Laura Hetrick, an associate professor of art education, has accepted a faculty position at the Beckman Institute.
Hetrick's research interests include teacher identity and subjectivity, psychoanalysis, popular visual culture, and fandoms and fan art as philosophical constructs. As a late-in-life diagnosed autistic professor, she now focuses primarily on autistic identity and the autistic lived experience.

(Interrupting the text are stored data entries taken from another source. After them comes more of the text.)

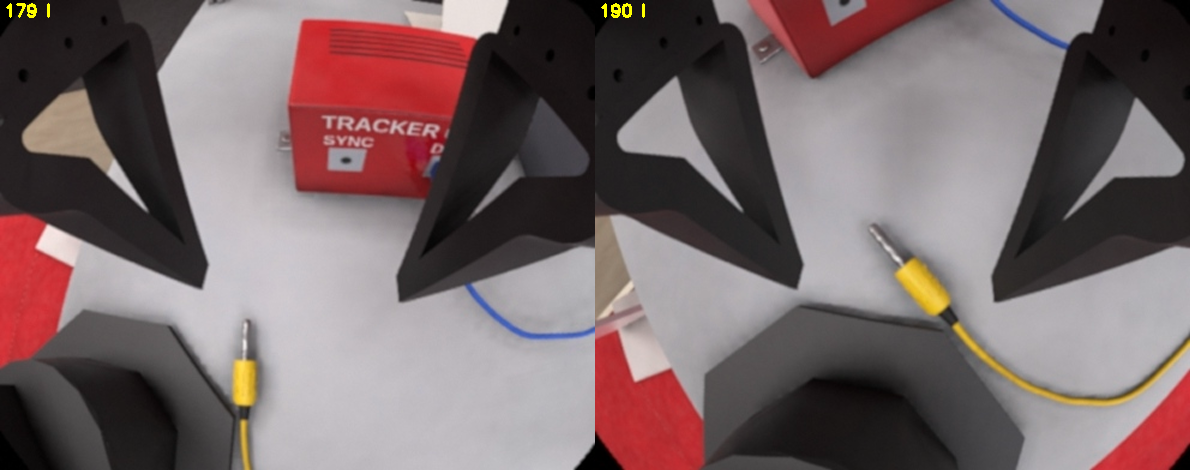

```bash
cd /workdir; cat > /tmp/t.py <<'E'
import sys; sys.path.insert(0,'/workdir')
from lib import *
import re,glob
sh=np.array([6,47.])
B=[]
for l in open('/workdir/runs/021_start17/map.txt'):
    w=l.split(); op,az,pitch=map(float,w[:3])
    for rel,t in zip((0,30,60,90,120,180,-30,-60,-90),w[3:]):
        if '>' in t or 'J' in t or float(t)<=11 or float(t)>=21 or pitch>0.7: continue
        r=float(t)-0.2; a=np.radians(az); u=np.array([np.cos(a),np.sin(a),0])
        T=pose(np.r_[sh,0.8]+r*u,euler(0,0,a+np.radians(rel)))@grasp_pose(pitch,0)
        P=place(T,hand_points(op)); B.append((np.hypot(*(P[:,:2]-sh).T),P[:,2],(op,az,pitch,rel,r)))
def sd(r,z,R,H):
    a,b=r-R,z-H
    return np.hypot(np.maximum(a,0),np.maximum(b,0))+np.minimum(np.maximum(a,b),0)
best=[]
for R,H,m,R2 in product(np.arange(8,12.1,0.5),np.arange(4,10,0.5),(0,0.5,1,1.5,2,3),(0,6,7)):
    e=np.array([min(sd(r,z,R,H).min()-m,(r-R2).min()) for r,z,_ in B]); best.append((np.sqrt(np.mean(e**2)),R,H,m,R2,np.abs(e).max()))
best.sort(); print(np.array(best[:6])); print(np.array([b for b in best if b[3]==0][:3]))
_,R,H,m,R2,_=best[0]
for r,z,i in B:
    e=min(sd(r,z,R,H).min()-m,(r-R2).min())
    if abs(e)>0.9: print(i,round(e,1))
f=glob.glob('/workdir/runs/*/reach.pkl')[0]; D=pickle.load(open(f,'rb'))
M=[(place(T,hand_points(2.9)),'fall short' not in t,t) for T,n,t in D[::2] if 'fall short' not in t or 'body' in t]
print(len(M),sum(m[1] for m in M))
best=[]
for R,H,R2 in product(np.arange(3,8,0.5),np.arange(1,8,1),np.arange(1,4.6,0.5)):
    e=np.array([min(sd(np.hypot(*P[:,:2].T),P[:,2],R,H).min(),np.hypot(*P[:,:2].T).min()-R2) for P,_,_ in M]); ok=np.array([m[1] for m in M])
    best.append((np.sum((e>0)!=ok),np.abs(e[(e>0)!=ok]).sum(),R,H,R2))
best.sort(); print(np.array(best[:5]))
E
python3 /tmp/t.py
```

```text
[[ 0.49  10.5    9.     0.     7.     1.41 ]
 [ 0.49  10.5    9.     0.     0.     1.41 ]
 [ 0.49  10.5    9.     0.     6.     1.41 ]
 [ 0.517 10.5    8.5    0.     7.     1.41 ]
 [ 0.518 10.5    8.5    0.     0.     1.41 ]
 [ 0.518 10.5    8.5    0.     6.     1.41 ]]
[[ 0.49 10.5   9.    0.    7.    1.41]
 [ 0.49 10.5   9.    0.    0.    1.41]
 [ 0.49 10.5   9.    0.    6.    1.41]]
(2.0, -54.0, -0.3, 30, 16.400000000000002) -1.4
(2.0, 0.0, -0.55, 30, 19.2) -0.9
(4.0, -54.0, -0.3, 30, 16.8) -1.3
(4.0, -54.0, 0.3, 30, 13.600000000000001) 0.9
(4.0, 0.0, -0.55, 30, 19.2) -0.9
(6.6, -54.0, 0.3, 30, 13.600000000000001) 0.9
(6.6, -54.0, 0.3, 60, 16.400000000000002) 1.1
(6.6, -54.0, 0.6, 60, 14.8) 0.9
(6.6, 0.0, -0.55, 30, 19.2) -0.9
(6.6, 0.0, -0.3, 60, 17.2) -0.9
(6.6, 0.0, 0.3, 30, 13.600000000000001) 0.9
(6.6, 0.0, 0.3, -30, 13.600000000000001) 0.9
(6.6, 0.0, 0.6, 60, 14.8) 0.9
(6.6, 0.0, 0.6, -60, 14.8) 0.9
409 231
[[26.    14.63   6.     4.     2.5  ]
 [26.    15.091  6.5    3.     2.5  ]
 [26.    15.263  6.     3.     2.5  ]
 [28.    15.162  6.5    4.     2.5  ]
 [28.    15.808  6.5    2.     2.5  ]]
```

At the Beckman Institute, Hetrick will research issues including the mechanisms and processes of autistic adult cognitive development; how an autistic’s activities contribute to resilience through the adult lifespan; the development and evaluation of cost-effective and life-integrated autistic interventions using psychology, neuroscience, kinesiology, education and more; and the mechanisms underlying autistic intervention effects, including those related to behavioral, neural, emotional, motivational, and social processes.
She also aims to explore and understand various autistic health co-morbidities from a cellular level, and as a result, advocate for improved medical care, prevention, and maintenance for autistic adults.
"I am humbled to join this prestigious research institute to explore the many questions I have around my own autistic life experience that can also inform the larger autistic community. Working together with a team of transdisciplinary scientists [and] researchers, I want to improve the quality of the lifespans of autistic adults and those that care for and about them," she said.